New York’ta Cezaevlerinde Kriz: Personel Eksikliği Tahliyelere Yol Açtı
ABD’nin New York eyaletinde, cezaevlerinde yaşanan personel krizi, beklenmedik bir uygulamayı beraberinde getirdi. 2 binden fazla cezaevi çalışanının, sendika onayı olmaksızın greve gitmeleri nedeniyle işten çıkarılmasının ardından, hafif suçlardan hüküm giymiş bazı mahkumların erken tahliye edileceği açıklandı.
New York Ceza İnfaz ve Topluluk Denetim Kurumu Müdürü Daniel Martuscello, cezaevi yöneticilerine gönderdiği yazılı talimatta, cezasının bitmesine 15 ila 110 gün kalan mahkumlar için erken tahliye sürecinin başlatılmasını istedi. Bu karar, özellikle son dönemde Trump yönetiminin desteklediği verimlilik politikalarının bir sonucu olarak değerlendiriliyor.
Tahliyeler Sadece Hafif Suçluları Kapsayacak
Martuscello, kamuoyundaki güvenlik kaygılarını gidermek adına, erken tahliye kapsamında cinsel suçlar, şiddet suçları, cinayet, terör ve kundaklama gibi ağır suçlardan hüküm giymiş kişilerin bulunmayacağını net şekilde ifade etti.
Yetkililer, erken salıverilen mahkumların toplum içinde denetimli serbestlik kapsamında takip edileceğini ve kamu güvenliği açısından risk taşımadıklarını savunuyor.
Grev Kararı Cezaevi Sistemini Felç Etti
17 Şubat’ta başlayan grev, personel yetersizliği, zorunlu fazla mesai ve insanlık dışı çalışma koşullarını protesto eden cezaevi görevlilerinin çağrısıyla başlamıştı. Ancak grev, sendika onayı olmadan başlatıldığı gerekçesiyle New York Valisi Kathy Hochul tarafından yasa dışı ilan edildi.
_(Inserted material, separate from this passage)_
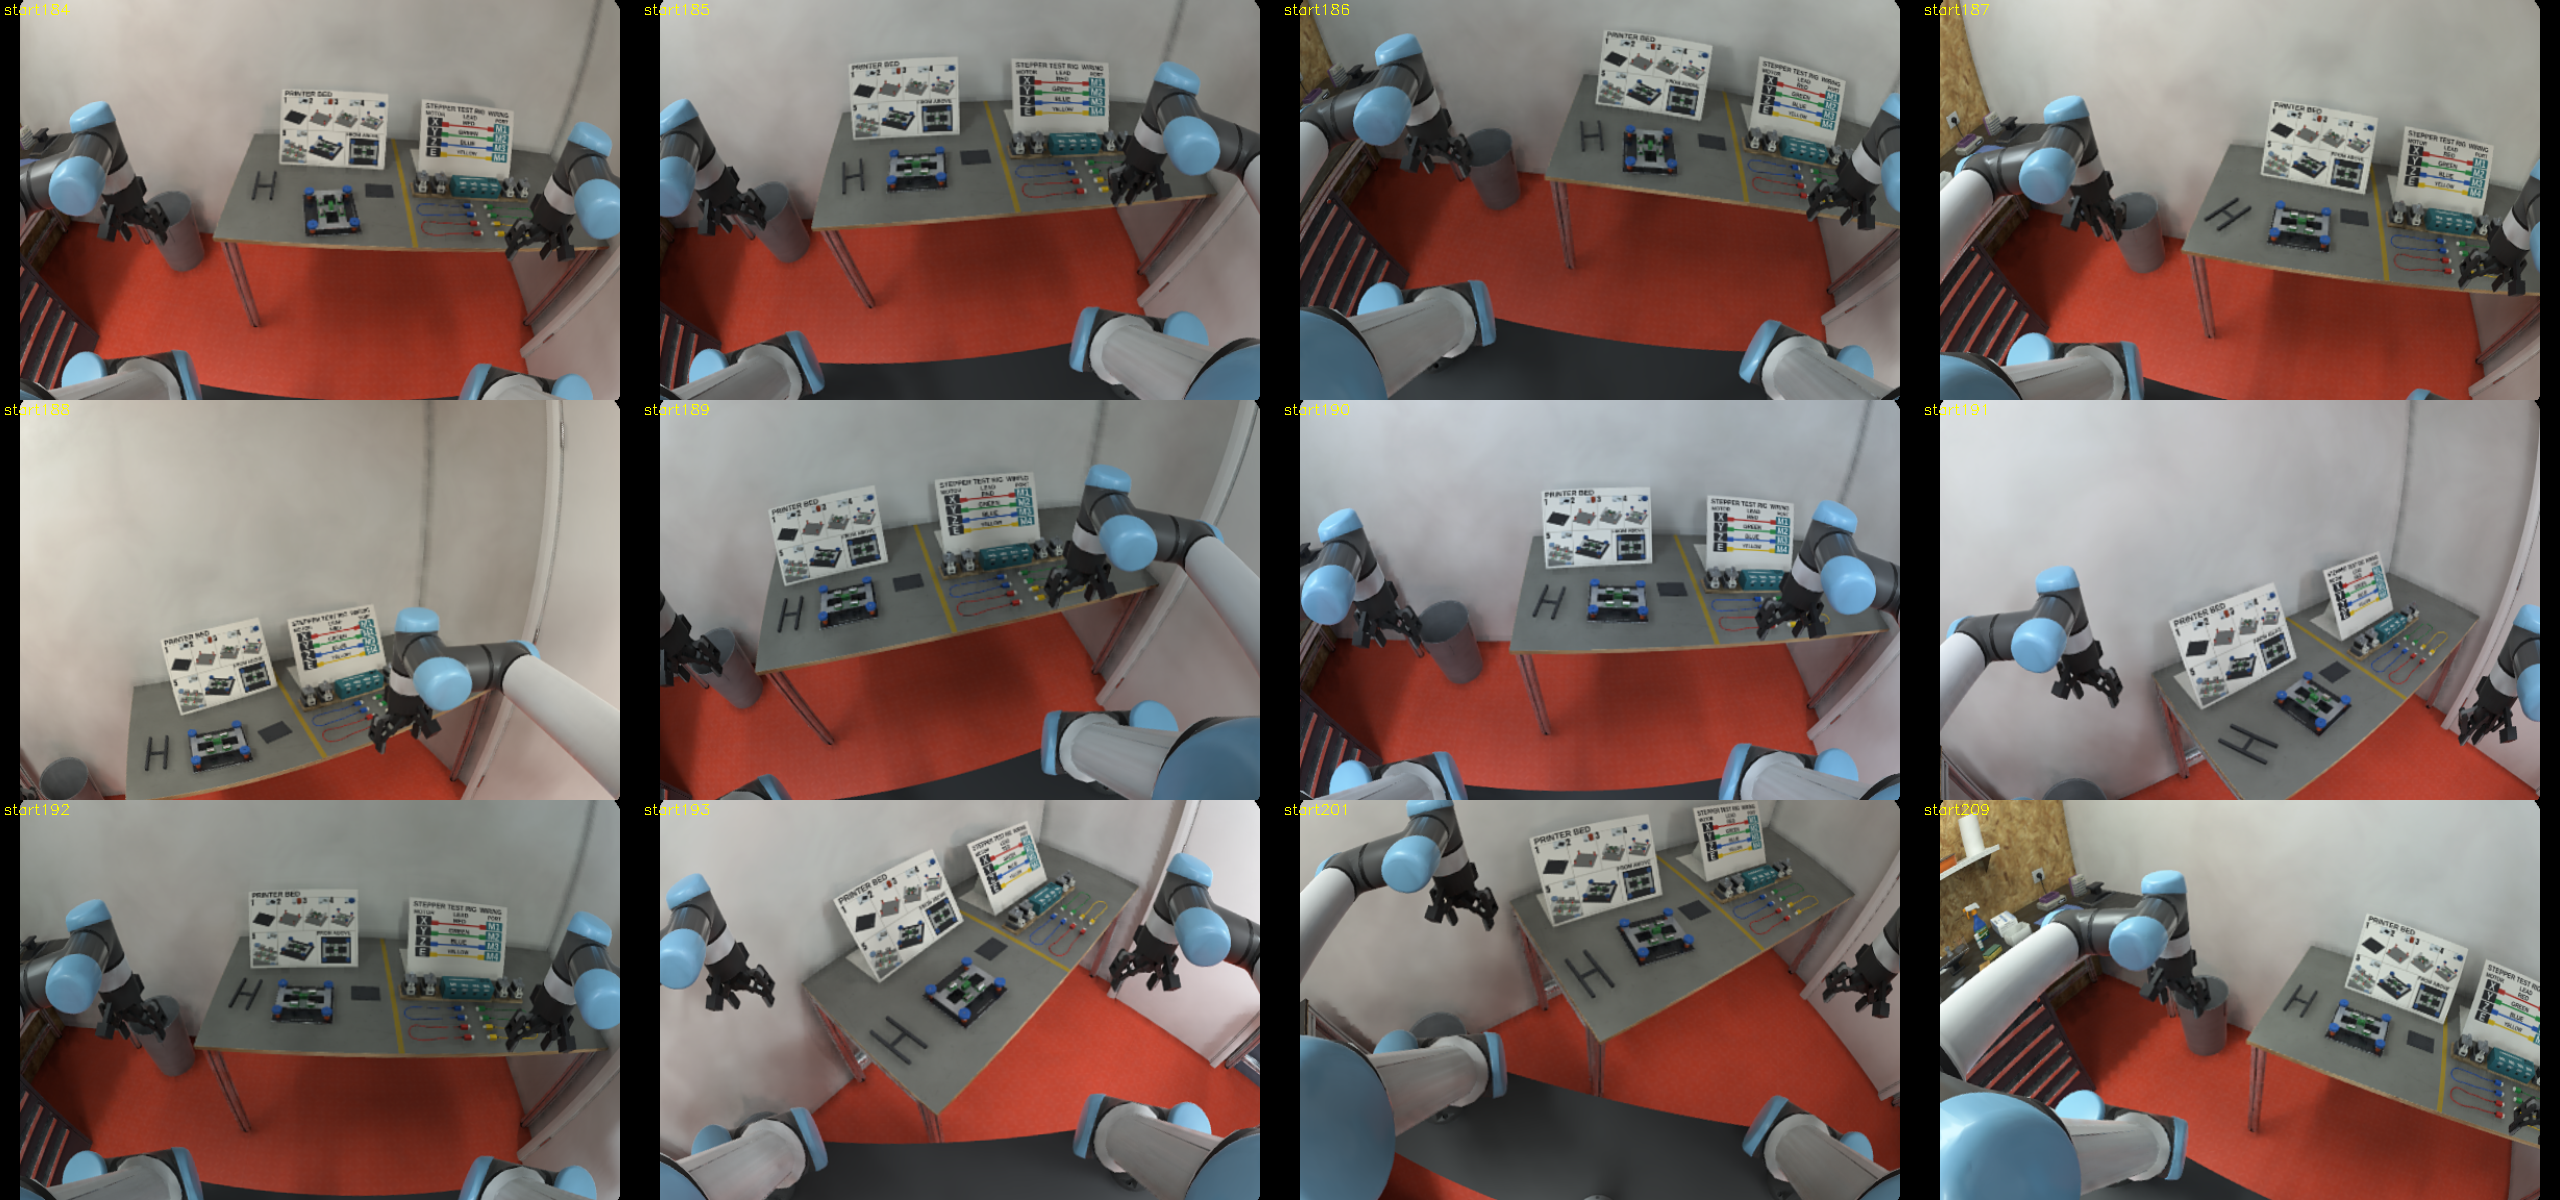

Vali, grev süresince cezaevlerinin işleyişini sürdürebilmek için Ulusal Muhafızları devreye sokmuştu.
Yetkililer, iki kez müzakere yoluyla grevi sonlandırmaya çalıştı ancak bu çabalar sonuçsuz kaldı. Son olarak 10 Mart’ta anlaşma sağlandı fakat, çağrıya rağmen görevine dönmeyen 2 binin üzerindeki memurun iş akdinin feshedildiği açıklandı.
Trump Döneminin Yansıması mı?
Uzmanlar, bu kararın, Donald Trump’ın kamu hizmetlerinde “daha az personelle daha fazla verim” politikalarının bir uzantısı olduğuna dikkat çekiyor. Özellikle Cumhuriyetçi çevreler, kamu kurumlarındaki “şişkin kadroların” azaltılması gerektiğini savunurken, bu durumun doğrudan cezaevi sisteminde test edilmeye başlandığı yorumları yapılıyor.
Ancak eleştirmenler, bu yaklaşımın adalet sisteminde güvenlik ve iş güvencesi gibi temel ilkeleri zayıflattığına işaret ediyor. Cezaevlerinde yeterli personel olmadan sürdürülen hizmetlerin mahkum haklarını ve genel güvenliği tehlikeye atabileceği uyarıları da artıyor.